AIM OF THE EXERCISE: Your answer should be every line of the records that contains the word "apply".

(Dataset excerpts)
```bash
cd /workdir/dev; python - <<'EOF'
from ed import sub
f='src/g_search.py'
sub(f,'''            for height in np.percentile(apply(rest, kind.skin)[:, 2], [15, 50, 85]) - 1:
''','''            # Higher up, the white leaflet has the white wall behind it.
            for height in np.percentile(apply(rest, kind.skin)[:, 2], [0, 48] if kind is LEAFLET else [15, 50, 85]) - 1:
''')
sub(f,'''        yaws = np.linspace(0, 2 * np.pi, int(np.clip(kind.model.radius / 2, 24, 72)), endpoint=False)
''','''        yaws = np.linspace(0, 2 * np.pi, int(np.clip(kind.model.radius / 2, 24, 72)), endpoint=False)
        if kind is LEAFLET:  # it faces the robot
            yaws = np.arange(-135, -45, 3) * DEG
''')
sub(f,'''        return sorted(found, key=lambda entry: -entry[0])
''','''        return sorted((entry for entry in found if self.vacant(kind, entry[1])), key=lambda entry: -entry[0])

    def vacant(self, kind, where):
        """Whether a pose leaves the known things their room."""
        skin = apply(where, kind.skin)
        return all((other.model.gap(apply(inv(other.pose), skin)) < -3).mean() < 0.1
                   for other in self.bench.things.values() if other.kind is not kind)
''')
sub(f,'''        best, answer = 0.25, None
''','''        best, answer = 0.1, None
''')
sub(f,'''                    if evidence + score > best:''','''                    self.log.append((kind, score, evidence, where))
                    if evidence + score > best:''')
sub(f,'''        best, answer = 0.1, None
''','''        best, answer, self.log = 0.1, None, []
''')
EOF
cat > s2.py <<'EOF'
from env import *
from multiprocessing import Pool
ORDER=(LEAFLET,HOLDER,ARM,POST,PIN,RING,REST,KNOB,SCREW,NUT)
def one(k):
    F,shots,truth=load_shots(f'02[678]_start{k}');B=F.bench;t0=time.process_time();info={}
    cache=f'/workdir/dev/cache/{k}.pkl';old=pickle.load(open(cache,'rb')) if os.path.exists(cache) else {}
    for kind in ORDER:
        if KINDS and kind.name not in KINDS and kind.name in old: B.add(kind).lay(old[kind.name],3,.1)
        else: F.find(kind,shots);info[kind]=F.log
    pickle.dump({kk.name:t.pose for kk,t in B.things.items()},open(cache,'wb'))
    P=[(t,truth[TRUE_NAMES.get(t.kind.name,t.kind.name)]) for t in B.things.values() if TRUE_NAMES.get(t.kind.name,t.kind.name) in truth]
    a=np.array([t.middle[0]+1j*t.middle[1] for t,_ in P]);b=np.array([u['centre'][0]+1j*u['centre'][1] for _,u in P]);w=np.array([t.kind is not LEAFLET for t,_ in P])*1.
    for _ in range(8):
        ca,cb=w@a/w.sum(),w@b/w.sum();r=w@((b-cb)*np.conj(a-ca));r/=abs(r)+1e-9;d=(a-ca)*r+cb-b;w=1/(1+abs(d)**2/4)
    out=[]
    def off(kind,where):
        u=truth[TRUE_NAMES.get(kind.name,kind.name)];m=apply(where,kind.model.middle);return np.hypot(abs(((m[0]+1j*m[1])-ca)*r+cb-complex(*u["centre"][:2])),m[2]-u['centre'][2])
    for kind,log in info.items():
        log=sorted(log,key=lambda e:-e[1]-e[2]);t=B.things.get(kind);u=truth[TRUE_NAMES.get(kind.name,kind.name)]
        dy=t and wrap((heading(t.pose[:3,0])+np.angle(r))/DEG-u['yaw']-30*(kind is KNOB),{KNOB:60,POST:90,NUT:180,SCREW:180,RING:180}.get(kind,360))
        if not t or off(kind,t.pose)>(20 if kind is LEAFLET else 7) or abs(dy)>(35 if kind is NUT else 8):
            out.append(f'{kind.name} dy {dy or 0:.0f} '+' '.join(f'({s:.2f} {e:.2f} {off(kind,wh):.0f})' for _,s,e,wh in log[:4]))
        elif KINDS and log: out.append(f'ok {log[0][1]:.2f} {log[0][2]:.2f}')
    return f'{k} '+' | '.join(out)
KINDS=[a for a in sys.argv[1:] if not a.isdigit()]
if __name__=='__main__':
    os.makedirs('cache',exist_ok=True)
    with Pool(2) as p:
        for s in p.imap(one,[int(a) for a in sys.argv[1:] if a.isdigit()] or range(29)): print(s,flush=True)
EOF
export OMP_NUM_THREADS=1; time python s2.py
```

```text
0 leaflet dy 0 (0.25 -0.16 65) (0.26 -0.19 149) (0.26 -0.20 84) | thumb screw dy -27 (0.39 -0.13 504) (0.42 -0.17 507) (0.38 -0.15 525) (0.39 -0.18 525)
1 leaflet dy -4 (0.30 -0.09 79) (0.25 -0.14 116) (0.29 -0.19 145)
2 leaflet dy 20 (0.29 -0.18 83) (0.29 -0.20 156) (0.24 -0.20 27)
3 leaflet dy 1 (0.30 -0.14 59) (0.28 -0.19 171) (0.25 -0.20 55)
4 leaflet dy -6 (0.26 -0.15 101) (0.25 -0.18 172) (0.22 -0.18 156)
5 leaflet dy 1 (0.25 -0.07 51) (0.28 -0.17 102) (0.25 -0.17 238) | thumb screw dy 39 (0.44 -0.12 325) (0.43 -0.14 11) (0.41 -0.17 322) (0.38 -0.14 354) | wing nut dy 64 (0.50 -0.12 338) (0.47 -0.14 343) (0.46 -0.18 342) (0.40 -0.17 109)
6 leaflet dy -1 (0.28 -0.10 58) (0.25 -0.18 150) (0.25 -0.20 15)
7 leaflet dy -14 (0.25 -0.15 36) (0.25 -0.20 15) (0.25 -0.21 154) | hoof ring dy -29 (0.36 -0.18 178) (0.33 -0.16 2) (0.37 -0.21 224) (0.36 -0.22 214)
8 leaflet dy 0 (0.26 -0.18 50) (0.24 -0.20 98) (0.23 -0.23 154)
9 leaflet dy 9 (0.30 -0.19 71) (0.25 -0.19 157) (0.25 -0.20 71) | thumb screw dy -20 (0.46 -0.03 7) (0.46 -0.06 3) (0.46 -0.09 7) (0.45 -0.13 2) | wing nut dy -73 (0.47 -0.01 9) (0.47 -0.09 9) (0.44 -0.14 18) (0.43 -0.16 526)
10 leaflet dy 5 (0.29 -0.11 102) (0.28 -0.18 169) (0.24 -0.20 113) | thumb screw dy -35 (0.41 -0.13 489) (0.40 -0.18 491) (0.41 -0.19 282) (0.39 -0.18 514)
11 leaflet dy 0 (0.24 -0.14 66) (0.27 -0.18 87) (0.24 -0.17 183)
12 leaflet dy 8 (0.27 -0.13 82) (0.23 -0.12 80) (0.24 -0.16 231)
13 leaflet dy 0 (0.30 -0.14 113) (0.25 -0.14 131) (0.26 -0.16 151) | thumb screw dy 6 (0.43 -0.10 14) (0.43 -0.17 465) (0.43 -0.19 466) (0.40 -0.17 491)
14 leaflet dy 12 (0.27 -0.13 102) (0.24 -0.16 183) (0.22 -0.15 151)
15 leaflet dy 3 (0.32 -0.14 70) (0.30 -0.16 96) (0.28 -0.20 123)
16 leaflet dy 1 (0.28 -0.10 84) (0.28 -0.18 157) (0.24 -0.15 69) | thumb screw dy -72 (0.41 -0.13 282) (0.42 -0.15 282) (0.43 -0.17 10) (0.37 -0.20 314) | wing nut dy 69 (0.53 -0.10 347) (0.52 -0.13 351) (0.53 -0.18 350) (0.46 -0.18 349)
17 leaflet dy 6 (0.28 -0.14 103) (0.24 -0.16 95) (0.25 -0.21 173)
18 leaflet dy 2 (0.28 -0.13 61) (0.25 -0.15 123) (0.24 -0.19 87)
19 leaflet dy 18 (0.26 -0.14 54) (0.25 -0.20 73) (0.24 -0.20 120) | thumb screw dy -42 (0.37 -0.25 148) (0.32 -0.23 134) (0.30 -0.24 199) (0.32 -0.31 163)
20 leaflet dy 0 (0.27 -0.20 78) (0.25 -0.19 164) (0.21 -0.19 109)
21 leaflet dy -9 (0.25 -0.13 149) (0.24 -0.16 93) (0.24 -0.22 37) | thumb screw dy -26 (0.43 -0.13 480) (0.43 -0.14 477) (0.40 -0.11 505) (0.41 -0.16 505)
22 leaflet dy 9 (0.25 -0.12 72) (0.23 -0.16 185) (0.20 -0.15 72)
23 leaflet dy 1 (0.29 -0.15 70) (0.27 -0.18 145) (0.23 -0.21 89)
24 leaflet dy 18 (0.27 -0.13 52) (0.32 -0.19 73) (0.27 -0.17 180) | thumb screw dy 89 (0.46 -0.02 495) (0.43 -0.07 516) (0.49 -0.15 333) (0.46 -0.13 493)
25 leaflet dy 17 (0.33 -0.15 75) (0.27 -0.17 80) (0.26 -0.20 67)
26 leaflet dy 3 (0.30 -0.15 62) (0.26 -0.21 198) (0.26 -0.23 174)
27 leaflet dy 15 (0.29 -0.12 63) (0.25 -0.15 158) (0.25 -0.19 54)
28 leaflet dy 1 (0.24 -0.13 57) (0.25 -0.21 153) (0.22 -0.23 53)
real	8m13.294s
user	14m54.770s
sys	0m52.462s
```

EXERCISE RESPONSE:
sub(f,'''            for height in np.percentile(apply(rest, kind.skin)[:, 2], [15, 50, 85]) - 1:
            for height in np.percentile(apply(rest, kind.skin)[:, 2], [0, 48] if kind is LEAFLET else [15, 50, 85]) - 1:
        skin = apply(where, kind.skin)
        return all((other.model.gap(apply(inv(other.pose), skin)) < -3).mean() < 0.1
        u=truth[TRUE_NAMES.get(kind.name,kind.name)];m=apply(where,kind.model.middle);return np.hypot(abs(((m[0]+1j*m[1])-ca)*r+cb-complex(*u["centre"][:2])),m[2]-u['centre'][2])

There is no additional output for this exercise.